Dès lors, le but sera de jouer sur cette indécision " on m'avait dit que tu serai hostile donc j'ai pris les devants, mais je vais arranger cela t'inquiète pas" pour rapidement trahir plusieurs voisins et arriver au Tour d'Automne 1901 à un maximum de centres, et à une supériorité militaire majeure.

Couplée à une fine Diplomatie avec un pays éloigné pour créer une tenaille sur les trahis, une partie peut être pliée en deux voire trois ans. Mais la maestria du Diplomate et du tacticien doit être à son apogée, car tout échec se paie au prix fort, par une coalition de tous.


2-La Trahison déguisée

Le cas de figure le plus fréquent est celui où l'on devient vassal d'un pays puissant qui ne laisse que des miettes.

Dans ce cas là, l'interaction entre les pays est à sens unique.

Mais l'on peut aussi avoir besoin d'affaiblir localement un allié en passe de devenir trop puissant, ou trop gourmand, avançant trop vite.

L'interaction devant exister entre alliés amène à débattre des mouvements et à s'accorder des soutiens, voire des convois.

C'est dans ce cadre de discussion que la trahison déguisée se forme. Le plan conclu ne doit pas être totalement respecté puisqu'il ne sert pas vos intérêts.

Localement, et habilement, une "erreur" de frappe ou de saisie survient : une unité va couper un soutien alors qu'elle aurait du aller ailleurs, elle n'accorde pas son soutien ou se trompe d'unité , ou se déplace à un autre endroit que convenu, laissant un trou béant dans la défense de l'allié qu'il va mettre 3 tours à combler.

Il s'agit évidemment d'un drame de l'incompréhension, d'un malheur relatif qui sera vite réparé, n'est ce pas, et sans rancune car involontaire.

Ce type de trahison est un outil précieux pour donner un gage de confiance à un nouvel allié, ou pour détourner son partenaire d'une poussée irrésistible qui lui aurait assuré une victoire pas partagée...ou pour préparer une trahison chirurgicale.


3- La Trahison franche

C'est ma préférée. Elle se prépare par l'approche, pour les meilleures raisons du monde , des centres convoités. Elle tend à obtenir en un seul Tour d'Automne au moins deux centres adverses qu'il ne pourra reprendre aisément.
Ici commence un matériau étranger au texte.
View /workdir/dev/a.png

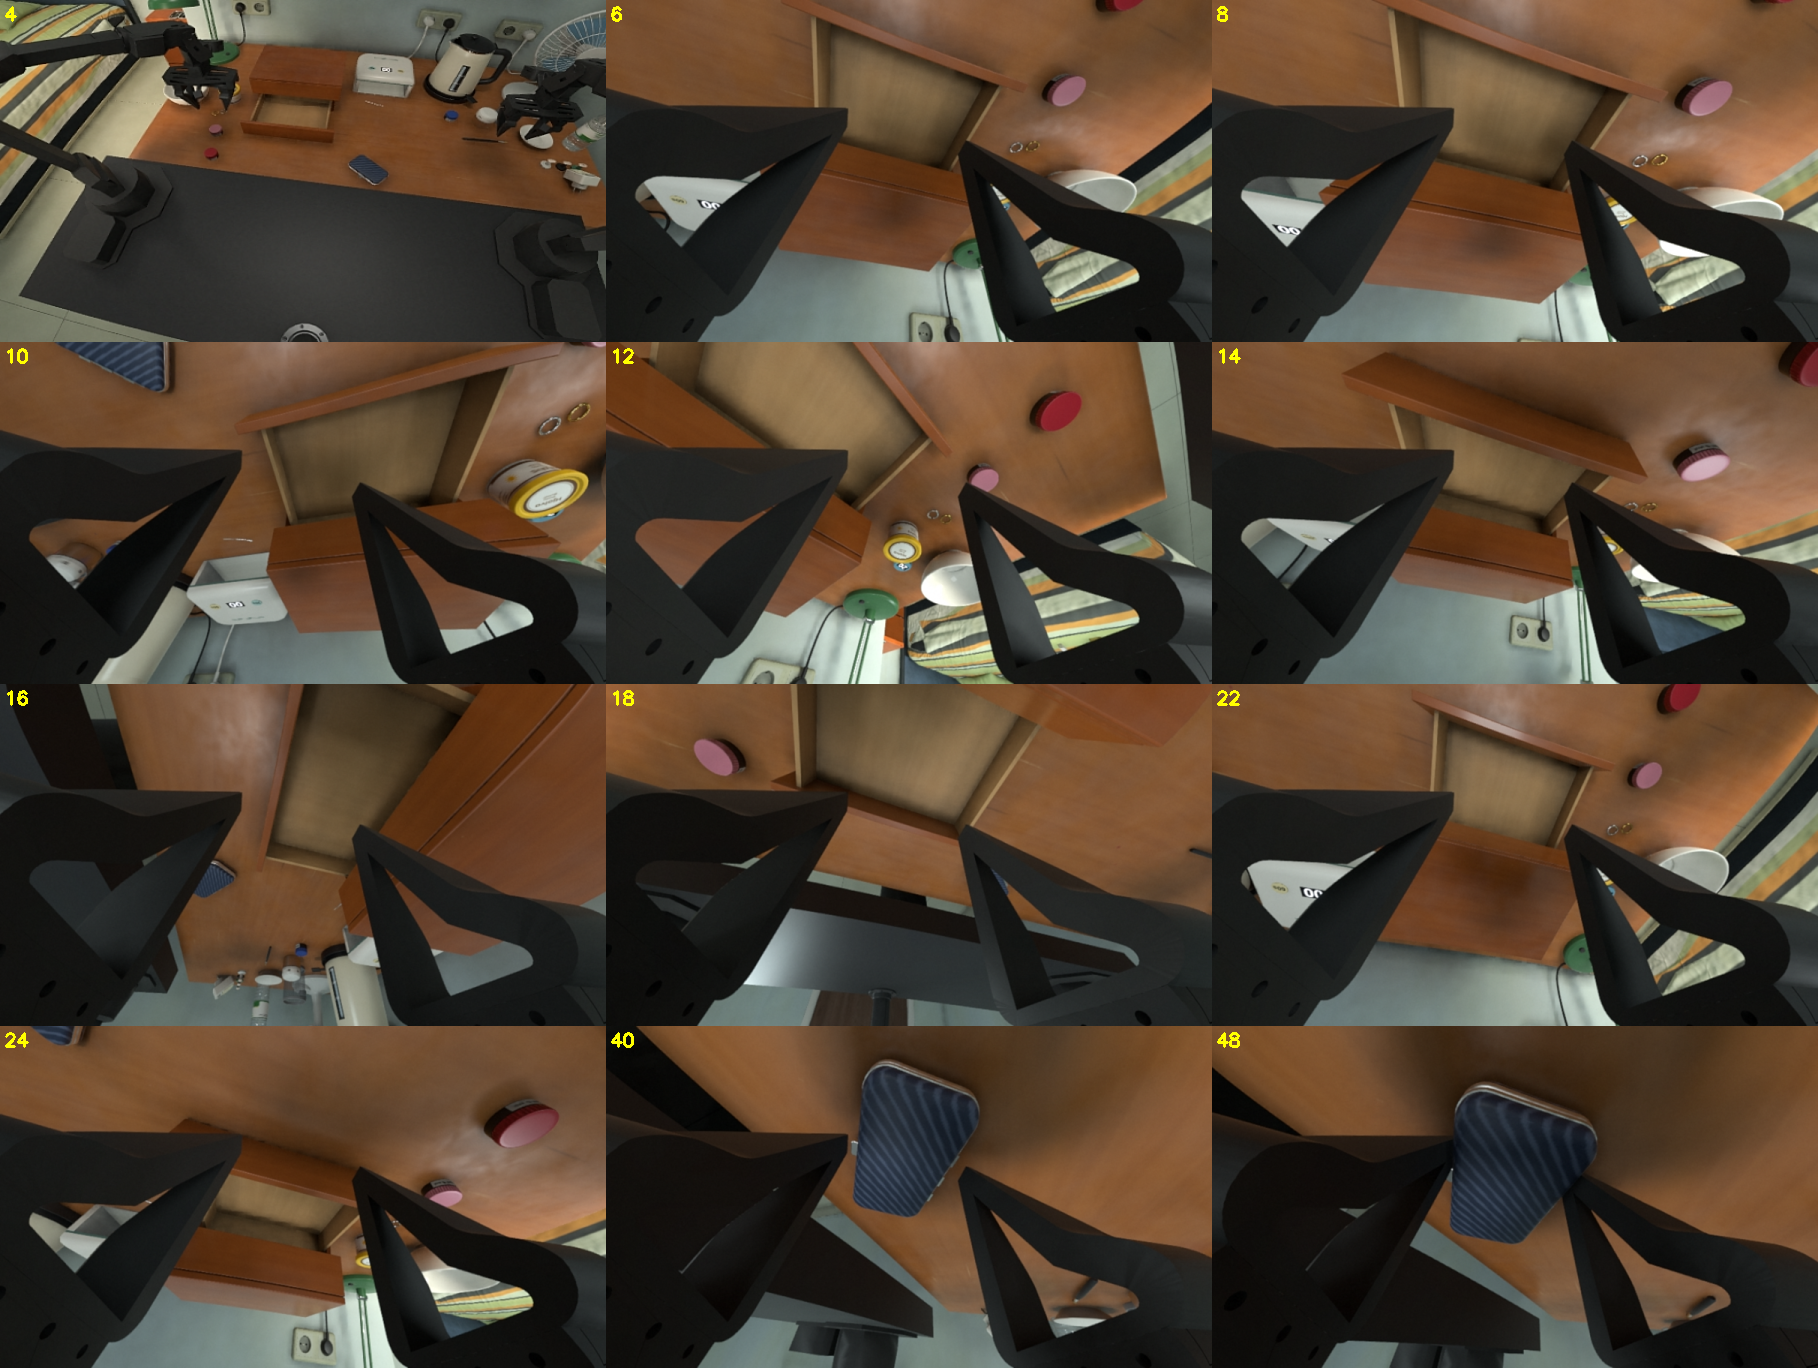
Mieux, ces centres devront être au plus proche possible des Arsenaux de base du trahi, pour que l'attaque suivante soit irrésistible. Quoi de mieux qu'un pays ne pouvant mobiliser car tous ses centres sont occupés par des unités, même s'il a gagné un ou deux comptoirs ?

Elle doit être fatale et le diplomate doit avoir un plan à longue échelle, car le trahi va essayer de rameuter ses anciens ennemis pour se venger.

Elle ne doit parallèlement pas permettre à l'un de ces ennemis de se remettre en selle par la conquête des centres du trahi.

La trahison est donc un art, mais pratiqué à bon escient, il est mortel.